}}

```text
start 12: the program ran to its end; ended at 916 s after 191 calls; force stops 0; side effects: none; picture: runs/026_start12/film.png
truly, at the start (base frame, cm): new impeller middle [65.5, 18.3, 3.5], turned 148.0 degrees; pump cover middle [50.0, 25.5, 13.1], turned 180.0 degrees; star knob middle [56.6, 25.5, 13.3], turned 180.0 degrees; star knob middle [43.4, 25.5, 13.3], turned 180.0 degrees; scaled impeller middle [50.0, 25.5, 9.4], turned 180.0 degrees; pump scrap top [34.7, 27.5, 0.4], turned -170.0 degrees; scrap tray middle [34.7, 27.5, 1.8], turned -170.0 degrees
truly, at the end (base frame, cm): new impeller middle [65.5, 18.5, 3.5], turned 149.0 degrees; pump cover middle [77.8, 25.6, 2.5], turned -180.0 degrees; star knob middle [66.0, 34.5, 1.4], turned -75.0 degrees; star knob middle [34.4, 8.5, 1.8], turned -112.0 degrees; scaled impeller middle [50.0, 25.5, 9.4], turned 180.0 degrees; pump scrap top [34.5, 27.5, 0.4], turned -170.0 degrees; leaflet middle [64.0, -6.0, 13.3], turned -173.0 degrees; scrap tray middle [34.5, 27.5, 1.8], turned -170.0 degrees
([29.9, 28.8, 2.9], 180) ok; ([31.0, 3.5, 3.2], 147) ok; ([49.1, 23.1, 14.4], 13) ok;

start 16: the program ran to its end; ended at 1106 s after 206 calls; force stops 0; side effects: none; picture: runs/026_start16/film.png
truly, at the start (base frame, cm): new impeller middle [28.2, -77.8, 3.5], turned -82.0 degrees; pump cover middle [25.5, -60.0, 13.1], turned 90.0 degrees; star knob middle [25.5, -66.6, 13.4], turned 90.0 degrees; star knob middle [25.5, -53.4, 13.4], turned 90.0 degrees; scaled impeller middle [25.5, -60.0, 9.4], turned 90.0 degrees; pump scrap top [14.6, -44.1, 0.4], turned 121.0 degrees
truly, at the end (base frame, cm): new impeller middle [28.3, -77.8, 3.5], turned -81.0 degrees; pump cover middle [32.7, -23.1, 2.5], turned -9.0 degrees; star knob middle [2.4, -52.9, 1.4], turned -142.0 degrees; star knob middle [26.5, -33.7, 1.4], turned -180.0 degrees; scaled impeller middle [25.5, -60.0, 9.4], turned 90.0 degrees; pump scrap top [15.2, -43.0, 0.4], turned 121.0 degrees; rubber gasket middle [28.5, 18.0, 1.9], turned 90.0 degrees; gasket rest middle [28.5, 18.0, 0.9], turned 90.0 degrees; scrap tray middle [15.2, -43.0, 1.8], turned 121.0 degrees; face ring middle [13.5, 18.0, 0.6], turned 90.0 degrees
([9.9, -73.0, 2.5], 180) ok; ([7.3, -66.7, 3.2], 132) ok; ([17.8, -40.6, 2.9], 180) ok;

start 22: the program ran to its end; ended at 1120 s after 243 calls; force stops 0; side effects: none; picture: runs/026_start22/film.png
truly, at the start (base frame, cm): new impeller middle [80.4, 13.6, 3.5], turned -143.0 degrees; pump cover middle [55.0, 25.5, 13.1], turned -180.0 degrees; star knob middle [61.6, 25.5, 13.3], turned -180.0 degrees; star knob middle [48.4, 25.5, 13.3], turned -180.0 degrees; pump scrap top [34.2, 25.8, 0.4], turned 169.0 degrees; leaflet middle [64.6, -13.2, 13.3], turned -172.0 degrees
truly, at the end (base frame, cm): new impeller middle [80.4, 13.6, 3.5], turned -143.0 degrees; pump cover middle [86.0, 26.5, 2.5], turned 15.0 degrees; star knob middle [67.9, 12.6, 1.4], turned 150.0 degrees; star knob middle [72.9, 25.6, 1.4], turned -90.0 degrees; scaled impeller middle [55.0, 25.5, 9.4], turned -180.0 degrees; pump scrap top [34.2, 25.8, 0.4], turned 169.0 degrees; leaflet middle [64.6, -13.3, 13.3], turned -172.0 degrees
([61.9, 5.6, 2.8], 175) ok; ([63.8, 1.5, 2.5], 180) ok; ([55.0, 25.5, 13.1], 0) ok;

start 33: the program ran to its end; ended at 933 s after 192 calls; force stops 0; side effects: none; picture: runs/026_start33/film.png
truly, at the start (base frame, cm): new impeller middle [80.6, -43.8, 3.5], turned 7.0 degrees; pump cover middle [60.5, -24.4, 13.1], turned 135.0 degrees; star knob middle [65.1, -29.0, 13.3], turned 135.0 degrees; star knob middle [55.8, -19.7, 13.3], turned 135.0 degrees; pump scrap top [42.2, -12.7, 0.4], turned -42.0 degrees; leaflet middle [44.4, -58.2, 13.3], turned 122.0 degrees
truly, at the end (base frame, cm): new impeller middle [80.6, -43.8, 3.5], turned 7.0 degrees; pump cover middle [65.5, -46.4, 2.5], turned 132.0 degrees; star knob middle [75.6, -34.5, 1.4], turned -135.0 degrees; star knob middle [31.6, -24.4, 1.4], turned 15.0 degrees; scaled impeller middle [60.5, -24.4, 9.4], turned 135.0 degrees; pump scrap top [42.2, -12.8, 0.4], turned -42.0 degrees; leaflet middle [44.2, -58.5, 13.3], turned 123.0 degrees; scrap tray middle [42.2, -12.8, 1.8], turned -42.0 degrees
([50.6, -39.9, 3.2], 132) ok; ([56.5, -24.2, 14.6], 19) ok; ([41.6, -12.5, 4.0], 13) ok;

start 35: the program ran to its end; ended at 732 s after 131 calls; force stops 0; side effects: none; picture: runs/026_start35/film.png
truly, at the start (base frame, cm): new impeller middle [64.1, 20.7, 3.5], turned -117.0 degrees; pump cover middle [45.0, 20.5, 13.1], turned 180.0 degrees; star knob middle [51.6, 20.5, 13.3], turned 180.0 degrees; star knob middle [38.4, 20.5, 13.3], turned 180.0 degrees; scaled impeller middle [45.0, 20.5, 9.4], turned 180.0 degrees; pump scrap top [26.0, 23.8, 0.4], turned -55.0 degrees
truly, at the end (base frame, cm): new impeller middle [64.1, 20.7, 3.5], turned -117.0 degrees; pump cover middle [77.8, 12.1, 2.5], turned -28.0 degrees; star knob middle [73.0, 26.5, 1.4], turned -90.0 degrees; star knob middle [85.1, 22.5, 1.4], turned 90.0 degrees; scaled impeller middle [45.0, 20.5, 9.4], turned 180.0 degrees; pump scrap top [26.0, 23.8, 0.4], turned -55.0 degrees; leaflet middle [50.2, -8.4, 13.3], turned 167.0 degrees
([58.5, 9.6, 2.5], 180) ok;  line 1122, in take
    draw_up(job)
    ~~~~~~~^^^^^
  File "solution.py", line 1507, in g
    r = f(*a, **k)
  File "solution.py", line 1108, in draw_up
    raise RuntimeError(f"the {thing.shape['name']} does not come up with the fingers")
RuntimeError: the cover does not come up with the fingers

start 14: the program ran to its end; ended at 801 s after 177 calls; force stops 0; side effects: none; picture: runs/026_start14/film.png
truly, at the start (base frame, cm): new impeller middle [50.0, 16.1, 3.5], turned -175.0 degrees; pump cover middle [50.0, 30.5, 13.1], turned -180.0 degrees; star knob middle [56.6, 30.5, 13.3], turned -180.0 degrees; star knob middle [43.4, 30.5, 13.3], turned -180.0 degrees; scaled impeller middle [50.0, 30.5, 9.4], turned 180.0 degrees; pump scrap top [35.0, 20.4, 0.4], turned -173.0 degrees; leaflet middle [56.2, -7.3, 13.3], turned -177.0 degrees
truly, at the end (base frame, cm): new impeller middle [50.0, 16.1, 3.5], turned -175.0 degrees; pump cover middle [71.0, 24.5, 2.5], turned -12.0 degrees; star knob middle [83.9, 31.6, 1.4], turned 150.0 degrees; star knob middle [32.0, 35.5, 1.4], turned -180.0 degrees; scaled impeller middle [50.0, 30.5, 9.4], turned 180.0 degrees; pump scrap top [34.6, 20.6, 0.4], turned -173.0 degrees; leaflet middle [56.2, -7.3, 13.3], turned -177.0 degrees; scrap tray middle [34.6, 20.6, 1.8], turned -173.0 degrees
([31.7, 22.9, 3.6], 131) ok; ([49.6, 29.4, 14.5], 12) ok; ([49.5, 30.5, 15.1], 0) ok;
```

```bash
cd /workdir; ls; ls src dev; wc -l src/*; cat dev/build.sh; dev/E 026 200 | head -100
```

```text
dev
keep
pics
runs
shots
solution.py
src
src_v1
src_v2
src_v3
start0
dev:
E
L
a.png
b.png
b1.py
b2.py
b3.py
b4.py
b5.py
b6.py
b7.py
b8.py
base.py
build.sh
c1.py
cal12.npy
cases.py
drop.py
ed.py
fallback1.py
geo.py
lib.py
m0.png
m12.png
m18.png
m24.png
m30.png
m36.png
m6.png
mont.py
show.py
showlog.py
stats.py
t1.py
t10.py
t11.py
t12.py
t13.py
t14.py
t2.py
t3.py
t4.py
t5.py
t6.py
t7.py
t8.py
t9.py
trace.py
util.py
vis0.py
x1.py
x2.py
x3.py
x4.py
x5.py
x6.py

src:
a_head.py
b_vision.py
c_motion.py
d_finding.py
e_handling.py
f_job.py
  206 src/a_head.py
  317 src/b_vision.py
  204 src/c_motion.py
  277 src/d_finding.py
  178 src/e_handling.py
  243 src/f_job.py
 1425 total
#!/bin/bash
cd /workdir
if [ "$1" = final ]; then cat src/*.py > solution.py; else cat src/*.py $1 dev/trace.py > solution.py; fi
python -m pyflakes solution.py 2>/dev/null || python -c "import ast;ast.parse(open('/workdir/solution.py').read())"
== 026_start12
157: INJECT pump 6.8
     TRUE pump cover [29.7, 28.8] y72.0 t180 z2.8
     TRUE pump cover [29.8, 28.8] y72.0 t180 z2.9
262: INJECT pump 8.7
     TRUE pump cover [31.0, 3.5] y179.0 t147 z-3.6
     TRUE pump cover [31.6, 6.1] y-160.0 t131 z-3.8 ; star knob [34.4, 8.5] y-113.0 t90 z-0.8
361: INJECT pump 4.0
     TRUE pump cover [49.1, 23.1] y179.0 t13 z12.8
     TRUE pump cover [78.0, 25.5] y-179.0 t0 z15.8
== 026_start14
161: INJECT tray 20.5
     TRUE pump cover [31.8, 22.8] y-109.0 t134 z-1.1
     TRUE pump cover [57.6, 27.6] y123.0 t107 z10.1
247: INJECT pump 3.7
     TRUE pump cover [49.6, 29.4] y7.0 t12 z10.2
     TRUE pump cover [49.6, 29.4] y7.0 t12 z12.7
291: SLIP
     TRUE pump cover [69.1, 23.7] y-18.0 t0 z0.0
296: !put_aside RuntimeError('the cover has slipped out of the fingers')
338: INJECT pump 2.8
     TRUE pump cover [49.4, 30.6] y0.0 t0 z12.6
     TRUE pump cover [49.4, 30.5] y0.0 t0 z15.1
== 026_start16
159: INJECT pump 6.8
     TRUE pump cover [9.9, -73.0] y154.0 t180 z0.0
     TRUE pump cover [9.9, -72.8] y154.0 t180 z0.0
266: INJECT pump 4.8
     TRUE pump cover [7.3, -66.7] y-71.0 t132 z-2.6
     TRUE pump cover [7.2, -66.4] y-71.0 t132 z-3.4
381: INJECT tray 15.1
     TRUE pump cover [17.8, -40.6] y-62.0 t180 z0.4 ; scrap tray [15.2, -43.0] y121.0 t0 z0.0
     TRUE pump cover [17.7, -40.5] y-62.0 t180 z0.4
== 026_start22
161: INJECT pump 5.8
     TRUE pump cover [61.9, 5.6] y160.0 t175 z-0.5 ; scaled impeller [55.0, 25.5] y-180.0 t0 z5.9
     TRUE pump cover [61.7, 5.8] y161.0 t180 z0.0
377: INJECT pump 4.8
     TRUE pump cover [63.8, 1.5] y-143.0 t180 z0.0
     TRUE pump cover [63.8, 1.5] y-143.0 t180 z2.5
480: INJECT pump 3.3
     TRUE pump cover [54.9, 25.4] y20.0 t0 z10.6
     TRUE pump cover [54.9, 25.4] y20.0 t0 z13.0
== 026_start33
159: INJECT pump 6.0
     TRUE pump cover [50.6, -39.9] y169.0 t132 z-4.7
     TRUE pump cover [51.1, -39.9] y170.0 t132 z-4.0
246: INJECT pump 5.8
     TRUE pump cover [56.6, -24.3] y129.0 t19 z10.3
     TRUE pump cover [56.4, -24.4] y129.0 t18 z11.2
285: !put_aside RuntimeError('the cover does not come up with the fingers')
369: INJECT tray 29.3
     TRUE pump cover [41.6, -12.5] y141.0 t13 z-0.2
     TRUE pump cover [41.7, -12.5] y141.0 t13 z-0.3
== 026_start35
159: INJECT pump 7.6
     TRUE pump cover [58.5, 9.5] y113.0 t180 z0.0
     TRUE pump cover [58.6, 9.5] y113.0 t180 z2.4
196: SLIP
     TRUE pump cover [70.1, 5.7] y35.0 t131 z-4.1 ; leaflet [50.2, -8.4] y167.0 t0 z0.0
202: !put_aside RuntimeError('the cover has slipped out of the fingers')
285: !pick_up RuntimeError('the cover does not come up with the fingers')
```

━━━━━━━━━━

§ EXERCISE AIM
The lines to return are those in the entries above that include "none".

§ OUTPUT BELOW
start 12: the program ran to its end; ended at 916 s after 191 calls; force stops 0; side effects: none; picture: runs/026_start12/film.png
start 16: the program ran to its end; ended at 1106 s after 206 calls; force stops 0; side effects: none; picture: runs/026_start16/film.png
start 22: the program ran to its end; ended at 1120 s after 243 calls; force stops 0; side effects: none; picture: runs/026_start22/film.png
start 33: the program ran to its end; ended at 933 s after 192 calls; force stops 0; side effects: none; picture: runs/026_start33/film.png
start 35: the program ran to its end; ended at 732 s after 131 calls; force stops 0; side effects: none; picture: runs/026_start35/film.png
start 14: the program ran to its end; ended at 801 s after 177 calls; force stops 0; side effects: none; picture: runs/026_start14/film.png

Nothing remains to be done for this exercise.